Some quick thoughts based on my experience of things you should consider before committing to using Unity over your own engine:



Unity doesn't mix all that well with large dev teams due to issues with source control and asset/scene management.  If you have a dev team larger than a handful of people this is something you should investigate further.

If your project will require any special or out of the ordinary tech you should definitely prototype those systems first.  Given that Unity is a black-box which expects a certain work-flow there are some things that will require a much larger amount of effort to do than you might anticipate or that you just simply aren't going to be able to do at all.  Make sure your project wont run into a dead-end before you invest too much into it.  (NB: physics gets a special mention here since the Unity wrapper around PhysX is very limited and inflexible)

Be prepared for a very hard time getting help/support for anything but the most simple of issues through the free channels.  Unfortunately the forums and answers hub are massively overrun with beginners and hobbyists who aren't able to help with advanced issues and who's relentless onslaught of basic issues will quickly bury your threads.  It used to be the case that premium support was very cost ineffective for small teams / indies but it looks like Unity now offers a smaller scale premium support package although I don't know what the price is like or how good it is.

Once you've got your head around how Unity works it'll be a huge huge boost to productivity in the early stages of development compared to writing your own engine.  As development progresses productivity will start to drop a bit since it becomes more effort to maintain all the relationships and dependencies between the code and editor where as bespoke engines tend to improve productivity further into development since they are streamlined for the job at hand.  For anything but really the largest or most specialised projects however you're very unlikely to beat Unity in terms of development speed and ease by writing your own engine.

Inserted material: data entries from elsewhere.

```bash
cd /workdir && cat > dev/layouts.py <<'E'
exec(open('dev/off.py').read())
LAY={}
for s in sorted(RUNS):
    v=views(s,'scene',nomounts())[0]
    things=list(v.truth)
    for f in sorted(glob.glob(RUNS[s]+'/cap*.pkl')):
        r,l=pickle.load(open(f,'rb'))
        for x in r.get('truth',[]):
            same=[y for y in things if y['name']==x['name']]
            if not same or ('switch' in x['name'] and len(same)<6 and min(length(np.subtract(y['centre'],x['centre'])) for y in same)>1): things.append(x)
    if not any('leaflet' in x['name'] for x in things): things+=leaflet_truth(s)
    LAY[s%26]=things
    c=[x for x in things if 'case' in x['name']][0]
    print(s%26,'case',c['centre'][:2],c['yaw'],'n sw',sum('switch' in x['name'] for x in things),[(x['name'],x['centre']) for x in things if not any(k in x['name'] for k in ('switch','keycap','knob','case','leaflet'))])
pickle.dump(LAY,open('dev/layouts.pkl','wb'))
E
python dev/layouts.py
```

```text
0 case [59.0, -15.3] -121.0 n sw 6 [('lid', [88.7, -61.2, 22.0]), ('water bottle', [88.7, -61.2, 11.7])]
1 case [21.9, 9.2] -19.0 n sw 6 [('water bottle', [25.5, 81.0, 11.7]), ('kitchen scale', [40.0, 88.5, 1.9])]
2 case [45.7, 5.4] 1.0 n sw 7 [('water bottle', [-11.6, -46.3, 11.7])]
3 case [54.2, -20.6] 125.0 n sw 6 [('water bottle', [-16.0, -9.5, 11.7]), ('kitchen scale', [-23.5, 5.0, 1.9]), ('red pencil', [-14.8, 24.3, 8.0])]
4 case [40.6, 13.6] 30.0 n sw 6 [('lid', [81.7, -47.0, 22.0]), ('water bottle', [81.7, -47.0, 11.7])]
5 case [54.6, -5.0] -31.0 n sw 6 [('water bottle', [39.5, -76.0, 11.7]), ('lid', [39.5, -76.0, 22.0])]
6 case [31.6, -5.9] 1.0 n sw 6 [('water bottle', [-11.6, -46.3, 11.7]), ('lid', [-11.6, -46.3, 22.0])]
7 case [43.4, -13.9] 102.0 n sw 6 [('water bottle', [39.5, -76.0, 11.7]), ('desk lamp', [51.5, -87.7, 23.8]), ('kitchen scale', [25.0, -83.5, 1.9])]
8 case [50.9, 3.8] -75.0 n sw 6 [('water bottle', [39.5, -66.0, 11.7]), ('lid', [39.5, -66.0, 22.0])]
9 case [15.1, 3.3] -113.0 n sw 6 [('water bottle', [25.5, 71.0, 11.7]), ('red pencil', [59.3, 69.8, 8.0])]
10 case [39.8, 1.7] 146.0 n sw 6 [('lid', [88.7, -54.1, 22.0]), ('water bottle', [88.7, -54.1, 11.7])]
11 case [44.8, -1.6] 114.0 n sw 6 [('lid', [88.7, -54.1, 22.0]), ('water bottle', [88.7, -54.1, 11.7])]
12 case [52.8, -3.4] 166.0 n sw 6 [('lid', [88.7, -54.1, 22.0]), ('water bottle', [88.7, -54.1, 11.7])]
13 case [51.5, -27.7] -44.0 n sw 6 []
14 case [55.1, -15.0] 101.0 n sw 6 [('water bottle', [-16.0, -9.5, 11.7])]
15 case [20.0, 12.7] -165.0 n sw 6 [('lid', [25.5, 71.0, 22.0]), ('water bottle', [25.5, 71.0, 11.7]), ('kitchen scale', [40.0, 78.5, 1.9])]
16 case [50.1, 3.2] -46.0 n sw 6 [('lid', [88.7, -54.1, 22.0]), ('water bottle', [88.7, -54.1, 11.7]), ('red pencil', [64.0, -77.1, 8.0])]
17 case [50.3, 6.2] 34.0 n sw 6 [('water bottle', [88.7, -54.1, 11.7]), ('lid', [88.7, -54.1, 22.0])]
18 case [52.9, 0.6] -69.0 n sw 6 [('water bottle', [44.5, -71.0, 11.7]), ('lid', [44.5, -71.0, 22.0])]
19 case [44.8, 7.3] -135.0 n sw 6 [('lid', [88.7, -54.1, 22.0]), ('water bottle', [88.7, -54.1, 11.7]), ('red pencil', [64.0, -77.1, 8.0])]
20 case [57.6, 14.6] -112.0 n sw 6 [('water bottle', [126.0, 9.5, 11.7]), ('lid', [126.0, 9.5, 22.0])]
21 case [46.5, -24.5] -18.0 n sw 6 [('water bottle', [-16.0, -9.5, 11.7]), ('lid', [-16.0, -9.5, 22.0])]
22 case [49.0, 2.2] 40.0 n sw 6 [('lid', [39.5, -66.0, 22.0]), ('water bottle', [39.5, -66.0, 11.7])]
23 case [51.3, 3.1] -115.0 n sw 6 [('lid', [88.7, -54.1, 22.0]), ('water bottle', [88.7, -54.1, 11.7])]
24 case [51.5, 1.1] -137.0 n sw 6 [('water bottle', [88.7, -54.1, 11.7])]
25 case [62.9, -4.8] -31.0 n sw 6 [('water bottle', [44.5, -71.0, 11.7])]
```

If you use Unity you will also benefit from the ongoing development and support for the engine which brings it up to date with modern techniques and hardware.  Having to continue to update and support your own engine is an ongoing job which for a small teams can be a serious time sink which detracts from the development of actual games.




TLDR version:

If you're a small dev team working on a reasonably sized project you absolutely cant beat Unity for speed and ease of development compared to writing your own engine.  If you're a larger dev team, or your game is very large or has specialist tech requirements then you should test the waters first before taking the plunge.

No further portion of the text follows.